The newly-released National Assessment of Educational Progress data provides us with a yardstick of the quality of education produced by urban school districts. According to the report, the percentage of all students scoring at or above “Proficient” in grade 8 reading (a crucial indicator of education improvement) went from 30 percent to 34 percent between 2009 and 2013. There are various ways of looking at this. One would be that these are “tidal measures,” as it were, marks of the rising tide that is supposed to raise all boats.
Some of the boats had quite a way to go. Some did not float up all the way with the tide.
The percentage of male Black students that districts teach to read by the time they reach eighth grade is a key indicator of the educational opportunities those districts choose to make available, especially when we look across districts and states and make comparisons with other groups within specific districts. The results of the assessment of the skills of male Black students are the way that we can assess the opportunities to learn offered by districts.
Nationally, in 2009, just nine percent of eighth-grade young black men were reading at grade level – in this case, at Proficient and Advanced levels – in 2009. In 2013 that was up to 12 percent, a three point improvement that was slightly less than the improvement in that period for all students. In other words, looking at the crucial skill of reading at the key grade 8 level, nearly 90 percent of male Black students have been left with skills below grade level.
This is not good. At this rate of improvement, two percentage points every four years, it will take eighty years for half of eighth-grade young black men to read at grade level. Some tide.
Let’s look at some examples from major cities. In Detroit, the percentage of young black men in eighth-grade reading at grade level increased from four percent to five percent between 2009 and 2013. In Cleveland, the percentage of young black men in eighth grade reading at Proficient and Advanced levels increased from five percent to six percent in that same period. In Fresno, the percentage of young black men reading at grade level declined from seven percent to six percent, while in Milwaukee, it “improved” from three percent to four percent. On average, then, something like 95 percent of male Black students in these cities are not reading at grade level in eighth grade.
What is to be said about school officials who fail their students 95 percent of the time?
Certain commentators say that the issue is poverty. Put simply, until students’ families are not living in poverty schools cannot be expected to teach them to read.
There is some data about poverty, race and educational achievement. In Milwaukee, for example, three percent of male Black students eligible for national lunch programs (a measure of poverty) read at Proficient and Advanced levels, as compared to four percent in Mississippi, eight percent nationally, and 11 percent in New York City. If poverty were the decisive factor, why does its influence vary this much by location? Wouldn’t the correlation of poverty and educational achievement be the same? Why do so many more poor male Black students in New York City read at or above the “Proficient” level than those in Milwaukee?

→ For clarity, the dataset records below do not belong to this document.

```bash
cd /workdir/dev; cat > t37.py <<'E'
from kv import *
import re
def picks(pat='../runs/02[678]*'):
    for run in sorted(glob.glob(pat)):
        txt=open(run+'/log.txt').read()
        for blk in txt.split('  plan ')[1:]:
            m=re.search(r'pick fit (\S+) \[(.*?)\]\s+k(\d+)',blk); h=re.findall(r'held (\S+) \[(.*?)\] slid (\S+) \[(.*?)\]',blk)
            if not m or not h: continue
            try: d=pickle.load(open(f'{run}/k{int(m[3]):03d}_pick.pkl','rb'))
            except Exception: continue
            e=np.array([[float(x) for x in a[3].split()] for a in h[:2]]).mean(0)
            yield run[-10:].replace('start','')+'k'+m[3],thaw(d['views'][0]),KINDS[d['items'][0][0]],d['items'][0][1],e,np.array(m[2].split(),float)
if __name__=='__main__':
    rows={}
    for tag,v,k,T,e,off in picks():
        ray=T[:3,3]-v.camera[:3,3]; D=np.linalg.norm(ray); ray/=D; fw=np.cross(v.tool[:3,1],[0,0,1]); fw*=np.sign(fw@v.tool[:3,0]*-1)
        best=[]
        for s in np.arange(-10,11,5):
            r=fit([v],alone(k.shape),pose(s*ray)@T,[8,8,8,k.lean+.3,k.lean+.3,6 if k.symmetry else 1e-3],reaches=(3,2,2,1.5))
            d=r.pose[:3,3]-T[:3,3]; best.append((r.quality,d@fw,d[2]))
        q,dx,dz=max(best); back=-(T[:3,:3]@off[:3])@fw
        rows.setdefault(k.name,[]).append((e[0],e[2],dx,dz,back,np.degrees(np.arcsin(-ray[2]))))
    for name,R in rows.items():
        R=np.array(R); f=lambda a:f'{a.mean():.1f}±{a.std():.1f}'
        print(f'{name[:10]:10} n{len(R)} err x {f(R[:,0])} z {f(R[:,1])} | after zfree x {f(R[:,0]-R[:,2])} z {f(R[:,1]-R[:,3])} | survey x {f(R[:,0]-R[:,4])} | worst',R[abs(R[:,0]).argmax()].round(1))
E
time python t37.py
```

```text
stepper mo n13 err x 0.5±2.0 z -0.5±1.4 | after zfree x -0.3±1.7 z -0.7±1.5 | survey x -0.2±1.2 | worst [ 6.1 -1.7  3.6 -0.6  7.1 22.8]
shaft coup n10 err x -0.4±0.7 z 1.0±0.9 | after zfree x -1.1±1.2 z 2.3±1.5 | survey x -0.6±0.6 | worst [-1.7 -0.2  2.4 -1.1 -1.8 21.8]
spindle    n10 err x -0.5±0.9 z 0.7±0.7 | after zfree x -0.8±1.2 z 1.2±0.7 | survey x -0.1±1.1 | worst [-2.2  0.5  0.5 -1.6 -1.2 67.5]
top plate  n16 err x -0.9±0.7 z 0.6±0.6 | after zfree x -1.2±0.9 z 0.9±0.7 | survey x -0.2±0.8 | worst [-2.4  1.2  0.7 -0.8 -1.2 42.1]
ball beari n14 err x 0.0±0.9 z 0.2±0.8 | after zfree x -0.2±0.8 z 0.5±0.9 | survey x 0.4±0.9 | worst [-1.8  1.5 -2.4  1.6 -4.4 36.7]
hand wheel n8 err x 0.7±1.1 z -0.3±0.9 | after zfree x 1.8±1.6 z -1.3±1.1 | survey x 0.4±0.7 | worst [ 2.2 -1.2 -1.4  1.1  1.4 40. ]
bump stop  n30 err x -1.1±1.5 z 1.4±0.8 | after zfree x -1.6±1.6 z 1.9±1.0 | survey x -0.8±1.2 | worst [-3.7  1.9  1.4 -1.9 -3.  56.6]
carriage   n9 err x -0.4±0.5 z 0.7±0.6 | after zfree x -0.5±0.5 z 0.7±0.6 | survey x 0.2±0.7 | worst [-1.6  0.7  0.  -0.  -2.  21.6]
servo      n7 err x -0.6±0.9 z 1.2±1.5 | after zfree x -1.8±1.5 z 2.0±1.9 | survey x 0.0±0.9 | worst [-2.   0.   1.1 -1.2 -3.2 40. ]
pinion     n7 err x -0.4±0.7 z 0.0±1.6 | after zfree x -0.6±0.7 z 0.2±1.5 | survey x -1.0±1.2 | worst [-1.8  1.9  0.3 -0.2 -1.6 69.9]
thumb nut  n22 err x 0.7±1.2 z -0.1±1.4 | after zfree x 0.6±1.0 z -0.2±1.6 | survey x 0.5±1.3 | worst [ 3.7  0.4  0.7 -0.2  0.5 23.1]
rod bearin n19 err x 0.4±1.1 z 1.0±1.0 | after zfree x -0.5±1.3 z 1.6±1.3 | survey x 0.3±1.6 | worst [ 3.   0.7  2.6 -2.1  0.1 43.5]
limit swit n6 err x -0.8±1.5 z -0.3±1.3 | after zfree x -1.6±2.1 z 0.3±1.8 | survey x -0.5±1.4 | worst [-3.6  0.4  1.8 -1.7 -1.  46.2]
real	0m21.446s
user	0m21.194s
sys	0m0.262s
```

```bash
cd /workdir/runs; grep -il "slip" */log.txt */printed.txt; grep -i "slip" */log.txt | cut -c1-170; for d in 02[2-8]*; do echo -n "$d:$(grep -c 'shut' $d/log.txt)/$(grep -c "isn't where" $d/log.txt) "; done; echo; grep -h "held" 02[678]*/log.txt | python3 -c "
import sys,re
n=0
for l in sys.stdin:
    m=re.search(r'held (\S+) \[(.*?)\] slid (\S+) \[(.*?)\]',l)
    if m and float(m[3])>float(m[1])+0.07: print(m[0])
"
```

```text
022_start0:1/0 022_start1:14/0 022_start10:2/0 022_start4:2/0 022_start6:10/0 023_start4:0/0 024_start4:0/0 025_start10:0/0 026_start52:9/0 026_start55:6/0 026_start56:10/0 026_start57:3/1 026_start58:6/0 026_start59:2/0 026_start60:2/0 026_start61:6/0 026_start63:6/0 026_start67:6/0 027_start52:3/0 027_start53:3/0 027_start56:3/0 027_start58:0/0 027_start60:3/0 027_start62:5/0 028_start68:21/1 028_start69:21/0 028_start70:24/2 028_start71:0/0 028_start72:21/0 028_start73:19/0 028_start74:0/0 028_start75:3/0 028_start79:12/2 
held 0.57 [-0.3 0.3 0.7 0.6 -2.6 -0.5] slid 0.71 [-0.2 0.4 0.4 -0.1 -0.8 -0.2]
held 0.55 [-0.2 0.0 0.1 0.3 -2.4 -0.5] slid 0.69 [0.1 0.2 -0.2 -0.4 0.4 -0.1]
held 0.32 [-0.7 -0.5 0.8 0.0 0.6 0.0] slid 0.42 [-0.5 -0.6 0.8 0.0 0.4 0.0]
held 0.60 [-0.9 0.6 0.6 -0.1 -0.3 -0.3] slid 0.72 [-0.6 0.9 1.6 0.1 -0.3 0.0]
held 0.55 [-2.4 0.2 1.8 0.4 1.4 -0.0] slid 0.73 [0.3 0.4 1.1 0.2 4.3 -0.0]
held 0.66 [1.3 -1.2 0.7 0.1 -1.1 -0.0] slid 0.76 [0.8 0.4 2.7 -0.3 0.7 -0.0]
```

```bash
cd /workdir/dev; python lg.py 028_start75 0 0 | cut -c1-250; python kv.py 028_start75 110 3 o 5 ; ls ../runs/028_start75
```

The percentages of young black and young white men in eighth-grade reading at Proficient and Advanced levels in West Virginia are nearly identical. And yet in Wisconsin, where 32 percent of young white men in eight grade reach the “Proficient” level, only seven percent of their young black male peers do. How is it that Wisconsin’s young white men are taught to read at a level similar to that of Michigan and North Carolina, while their young black men are only taught to read at levels typical of Mississippi, Arkansas and the District of Columbia? Family income does not seem to be a factor. Black family income is about the same in Wisconsin as in West Virginia. State wealth cannot be the issue, either. Does one need to point out that Wisconsin is a much wealthier state than West Virginia?
If poverty isn’t the decisive factor, could it be, as some “conservative” commentators, Black and White, claim, something about family attitudes? But that would mean that Black families are less interested in the education of their children in Wisconsin than in West Virginia, right? Really? How do those commentators know that?
So if it isn’t poverty or family attitudes, what other possibility is left? Could it be something about the schools? Could it be, to reverse the blame on black families, that those responsible for the schools in Milwaukee and cities like it are less interested in the education of black children than that of white children?
One thing that can be said is that a rate of failure, such as NAEP reports in cities such as Milwaukee, Detroit and Fresno, is not necessary. Fifteen percent of young black eighth-graders in Charlotte’s schools are reading at grade level, as are 26 percent of their black female peers, improvements from 2009 of five points and three points, respectively. Hillsborough is at 16 percent for young black men in eighth grade and 19 percent for black female peers. And in New York City, 13 percent of young black men in eighth grade are reading at grade level – an increase of three percentage points since 2009 – and 23 percent of their black female peers are at grade level (a nine point increase).
These are not great numbers. But teaching 15 percent of young black men to read is unquestionably better than teaching only five percent of them to do so. All other things being equal, three times as many might graduate from high school, find a job, go to college, stay out of jail, help raise their children without needing national lunch programs, perhaps move somewhere with good schools.